Promoting in a social media world

Leading horses to water

Promoting a novel can be extremely challenging, and in ways that are different from promoting a website or a toy or a machine that goes *ping* at regular intervals.  Novels are subjectively enjoyable, frequently disappointing, and an unavoidable commitment. Nobody wants to get stuck reading a bad one, or worse, having to tell the person who wrote it that they thought it was bad.

Despite that, if I know you, I will continue to expect you to buy my novel and read it.  Why?

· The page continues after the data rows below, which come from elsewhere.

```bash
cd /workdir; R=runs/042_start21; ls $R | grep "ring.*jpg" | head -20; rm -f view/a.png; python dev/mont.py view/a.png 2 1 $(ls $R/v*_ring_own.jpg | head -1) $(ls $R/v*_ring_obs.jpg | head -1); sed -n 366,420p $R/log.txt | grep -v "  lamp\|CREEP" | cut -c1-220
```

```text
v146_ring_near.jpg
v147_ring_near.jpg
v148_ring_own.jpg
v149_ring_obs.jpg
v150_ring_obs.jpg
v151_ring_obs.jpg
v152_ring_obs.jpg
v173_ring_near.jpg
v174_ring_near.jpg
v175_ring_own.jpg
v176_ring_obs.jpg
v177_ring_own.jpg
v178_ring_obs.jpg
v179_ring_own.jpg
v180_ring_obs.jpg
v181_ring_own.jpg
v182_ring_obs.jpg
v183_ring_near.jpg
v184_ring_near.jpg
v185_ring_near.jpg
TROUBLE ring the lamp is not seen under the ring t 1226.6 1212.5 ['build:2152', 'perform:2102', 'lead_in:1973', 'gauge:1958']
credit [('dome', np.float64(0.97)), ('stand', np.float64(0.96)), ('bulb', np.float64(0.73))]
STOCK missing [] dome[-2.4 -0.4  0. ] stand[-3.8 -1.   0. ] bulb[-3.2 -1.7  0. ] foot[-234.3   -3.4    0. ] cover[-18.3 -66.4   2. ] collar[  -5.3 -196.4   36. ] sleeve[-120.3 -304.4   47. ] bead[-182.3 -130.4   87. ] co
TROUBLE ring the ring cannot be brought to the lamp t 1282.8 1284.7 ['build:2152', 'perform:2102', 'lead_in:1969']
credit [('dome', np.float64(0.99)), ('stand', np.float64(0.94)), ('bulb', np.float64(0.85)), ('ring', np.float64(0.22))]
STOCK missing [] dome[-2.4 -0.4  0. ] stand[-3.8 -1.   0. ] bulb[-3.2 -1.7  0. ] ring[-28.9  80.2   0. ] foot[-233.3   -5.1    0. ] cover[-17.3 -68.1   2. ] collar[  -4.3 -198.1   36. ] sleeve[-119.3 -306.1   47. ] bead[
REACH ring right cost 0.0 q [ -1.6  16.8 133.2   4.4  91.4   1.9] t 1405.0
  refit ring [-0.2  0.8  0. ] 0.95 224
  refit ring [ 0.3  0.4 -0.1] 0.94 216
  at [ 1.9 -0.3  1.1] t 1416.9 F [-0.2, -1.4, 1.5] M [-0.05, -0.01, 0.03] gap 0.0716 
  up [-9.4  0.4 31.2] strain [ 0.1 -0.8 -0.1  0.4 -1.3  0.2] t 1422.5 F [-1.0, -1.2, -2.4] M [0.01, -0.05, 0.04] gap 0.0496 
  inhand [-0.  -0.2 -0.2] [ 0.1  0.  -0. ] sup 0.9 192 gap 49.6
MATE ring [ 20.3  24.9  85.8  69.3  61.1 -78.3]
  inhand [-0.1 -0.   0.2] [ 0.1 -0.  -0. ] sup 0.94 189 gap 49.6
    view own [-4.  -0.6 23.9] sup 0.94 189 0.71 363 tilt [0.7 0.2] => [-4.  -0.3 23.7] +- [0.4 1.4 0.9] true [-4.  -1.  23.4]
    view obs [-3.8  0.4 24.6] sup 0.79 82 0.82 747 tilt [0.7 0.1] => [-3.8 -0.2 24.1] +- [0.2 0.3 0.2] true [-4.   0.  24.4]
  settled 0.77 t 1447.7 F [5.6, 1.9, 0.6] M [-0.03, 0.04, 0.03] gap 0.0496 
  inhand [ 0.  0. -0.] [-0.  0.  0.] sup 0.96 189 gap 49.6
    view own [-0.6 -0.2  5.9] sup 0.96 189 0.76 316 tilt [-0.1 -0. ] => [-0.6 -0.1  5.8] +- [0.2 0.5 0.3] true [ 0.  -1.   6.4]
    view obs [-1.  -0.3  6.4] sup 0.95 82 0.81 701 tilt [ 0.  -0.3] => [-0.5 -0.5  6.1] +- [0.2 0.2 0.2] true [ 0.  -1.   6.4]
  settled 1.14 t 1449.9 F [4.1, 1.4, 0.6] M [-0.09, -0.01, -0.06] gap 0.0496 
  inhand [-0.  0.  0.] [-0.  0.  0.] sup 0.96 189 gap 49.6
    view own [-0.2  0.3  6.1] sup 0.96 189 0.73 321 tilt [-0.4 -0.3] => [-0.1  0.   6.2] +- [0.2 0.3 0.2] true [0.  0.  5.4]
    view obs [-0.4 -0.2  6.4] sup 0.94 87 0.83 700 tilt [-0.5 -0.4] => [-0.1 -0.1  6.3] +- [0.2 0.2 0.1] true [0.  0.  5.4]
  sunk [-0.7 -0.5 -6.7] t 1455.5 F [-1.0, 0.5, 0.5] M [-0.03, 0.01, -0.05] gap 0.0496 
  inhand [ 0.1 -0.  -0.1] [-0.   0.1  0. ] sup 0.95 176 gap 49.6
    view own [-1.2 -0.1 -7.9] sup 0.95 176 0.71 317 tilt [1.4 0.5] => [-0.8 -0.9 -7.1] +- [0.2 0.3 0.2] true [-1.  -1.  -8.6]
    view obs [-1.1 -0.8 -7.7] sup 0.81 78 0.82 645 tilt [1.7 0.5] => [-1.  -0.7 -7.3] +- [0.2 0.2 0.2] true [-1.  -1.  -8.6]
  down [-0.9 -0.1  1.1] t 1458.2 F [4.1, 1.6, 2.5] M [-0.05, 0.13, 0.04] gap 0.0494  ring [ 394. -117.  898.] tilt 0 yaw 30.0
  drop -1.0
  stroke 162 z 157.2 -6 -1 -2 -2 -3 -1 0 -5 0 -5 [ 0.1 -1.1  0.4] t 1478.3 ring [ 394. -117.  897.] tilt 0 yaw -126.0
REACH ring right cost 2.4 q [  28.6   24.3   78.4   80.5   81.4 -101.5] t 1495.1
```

  • From my perspective: it’s very good; you will be sharing something that came from me and is important to me; you will tell other people.
  • From your perspective: the odds that you know a novelist that is actually very good at novel-writing are small, while the odds that the person you know is overstating the quality because of an unavoidable bias are rather high; in buying it you’re being nice, but you’re not expecting much.

Here, then, is the Catch-22: I know what your perspective is because it’s my perspective with most of the people I know who are also writers, yet I have to continue to promote the book to you and to everyone else I know, because it’s all I have. Yet the more I promote it, the more I confirm your concerns, even if unconsciously: he’s selling it to his friends because nobody else is buying it. Because it isn’t good.

Creative ways to keep it in front of you

Since Immortal debuted I have spent a lot of time posting links to: my blog; the Amazon sales page; the Smashwords sales page; and various press releases and reviews, and I have been doing this on what I would call a highly regular basis.  These links go up on Twitter and are cross-posted to Facebook (when I don’t post them directly to Facebook) and are not without their detractors.  “Stop spamming me, your links are taking up my whole page,” I have heard.  And that was from my wife.

At first, I just posted straightforward tweets, like “Read Immortal” which is dull, but essentially informative.  The problem is you post enough of those and you may as well be a spambot offering a thicker penis.  (Incidentally, if you read Immortal you will have a thicker penis.)  So I write creative tweets, or funny tweets, or odd tweets.  I have touted the book as a potential murder weapon; I have declared that not buying it means the terrorists win; I have implored buyers to get it because it simply doesn’t suck.  I wrote a hostage letter tweet once announcing that you had to buy it “or the kitten dies.”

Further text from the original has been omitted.